In the first year following transurethral resection of bladder (TURB), tumor recurrence is seen in up to 45% of the population; of this, 15% may progress to muscle invasive or metastatic disease, or both. In order to control the recurrence and progression and identify invasive tumors at the earliest possible stage, it is strongly necessary to define individual patient risk assessment follow-up.
To obtain exact staging, besides a proper transurethral resection of bladder, a restaging transurethral resection of bladder should be performed in T1 patients. Data from literature support the immediate postoperative intravesical instillation of different chemotherapeutic agents in low-risk patients.
Multifocal papillary lesions might require a more intensive adjuvant regimen, whereas intravesical immunotherapy using Bacillus Calmette-Guérin is recommended in patients at high risk of progression. Early cystectomy should be considered in patients with recurrent T1 tumors or refractory carcinoma in situ to avoid unfavorable tumor progression.
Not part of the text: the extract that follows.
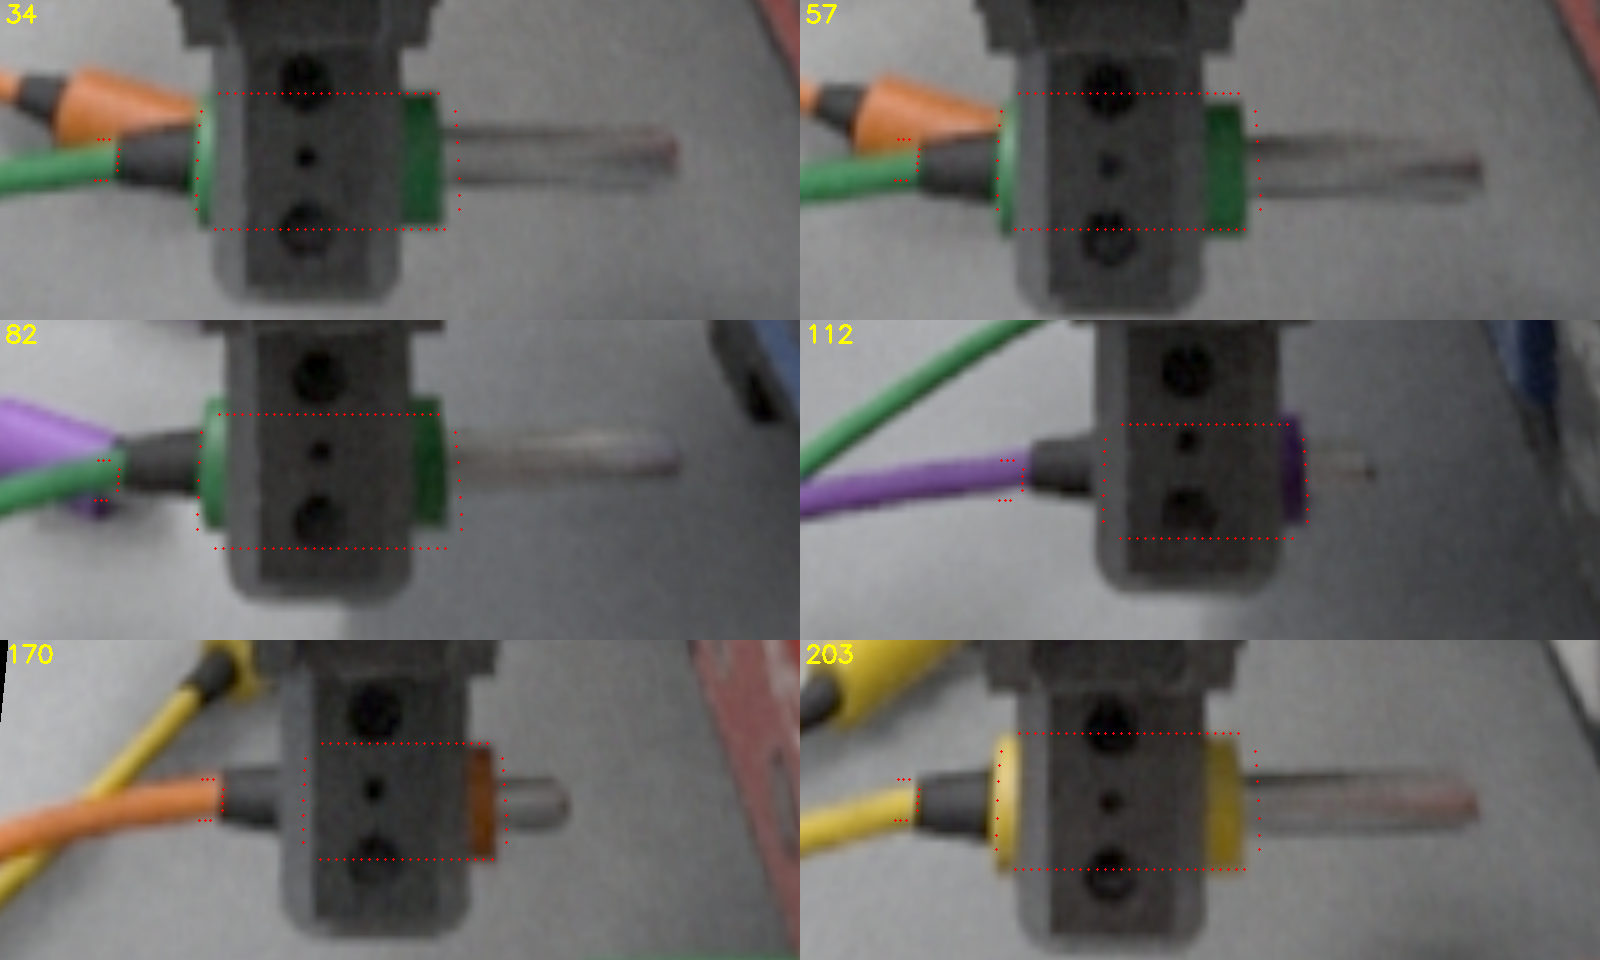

Despite the good quality of treatment expected with optimized transurethral resection (TUR) and adjuvant Bacillus Galmette-Guérin (BCG) regimen, many high-risk non-muscle invasive bladder cancer (NMIBC) patients recur and progress. According to the EORTC Tables of risk, cases with a score of 10-17 and those with a score of 7-23 should be considered as being at high risk of recurrence and progression, respectively. AUA and NCCN consider all T1 stage tumors, high grade Ta and CIS at high risk of recurrence and progression. Long-term follow-up shows that T1, G3 patients treated with BCG will suffer from up to 45% and 17% rate of recurrence and progression, respectively. Consequently, EAU, AUA and NCCN Guidelines for bladder cancer recommend radical cystectomy as a first treatment option for those patients who failed after two cycles of adjuvant BCG. However, to date, there is no definitive evidence that in this special subgroup of patients an early radical cystectomy is better than any additional salvage strategy, in terms of oncologic outcome. On the other hand, it is well accepted that radical cystectomy is burdened with consistent reduction of overall post-operative quality of life. The reluctance of patient to accept (and of surgeon to recommend) this major extirpative surgery may explain the reduced disease-free survival rate, well documented when radical cystectomy has been extremely delayed. Defining the criteria for the selection of BCG-failure patients for whom any conservative procedure should be definitively abandoned in favor of a timely radical cystectomy has become of critical importance. Recently, clinical, laboratory and pathologic acquisitions allowed the development of more accurate predictive factors for tumor progression in NMIBC. Among these factors, clinical type of BCG-failure, morphology and tumor growth patterns, pathologic sub-staging and immunohistochemistry will play a paramount role in decision-making with these patients in routine practice.